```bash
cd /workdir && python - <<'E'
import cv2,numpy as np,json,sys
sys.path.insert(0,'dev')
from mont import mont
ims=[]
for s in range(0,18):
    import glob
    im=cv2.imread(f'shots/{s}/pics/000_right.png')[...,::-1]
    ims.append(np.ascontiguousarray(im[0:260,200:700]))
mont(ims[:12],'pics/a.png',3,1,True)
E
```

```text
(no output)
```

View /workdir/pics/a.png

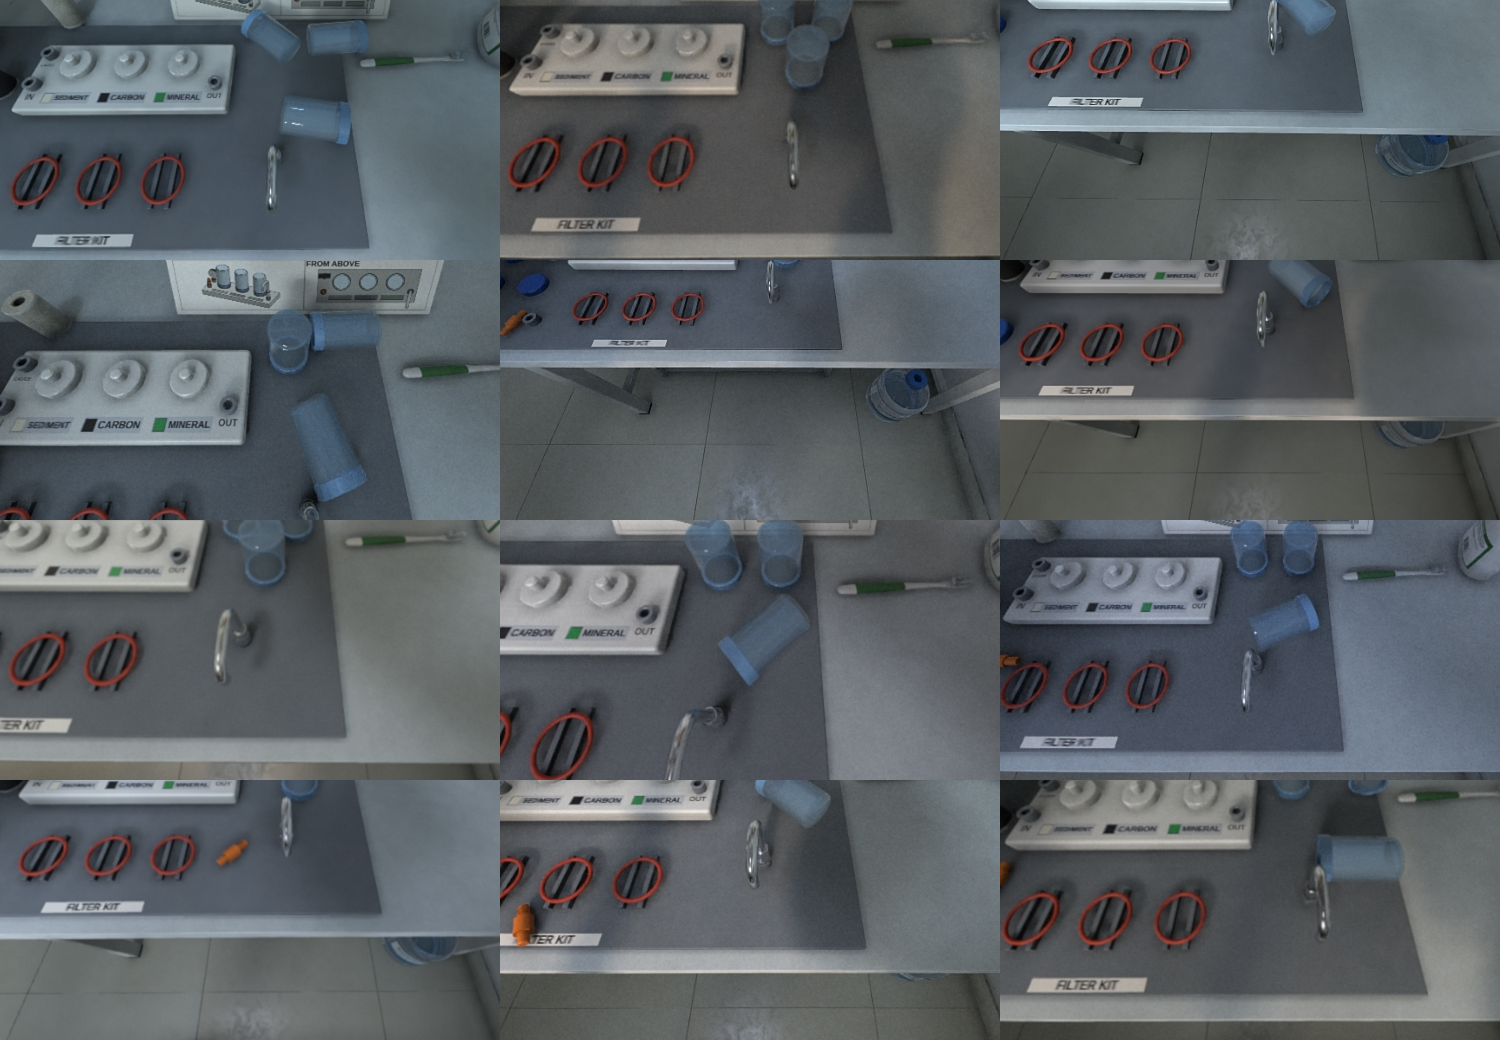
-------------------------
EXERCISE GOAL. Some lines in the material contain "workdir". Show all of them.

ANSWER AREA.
cd /workdir && python - <<'E'
View /workdir/pics/a.png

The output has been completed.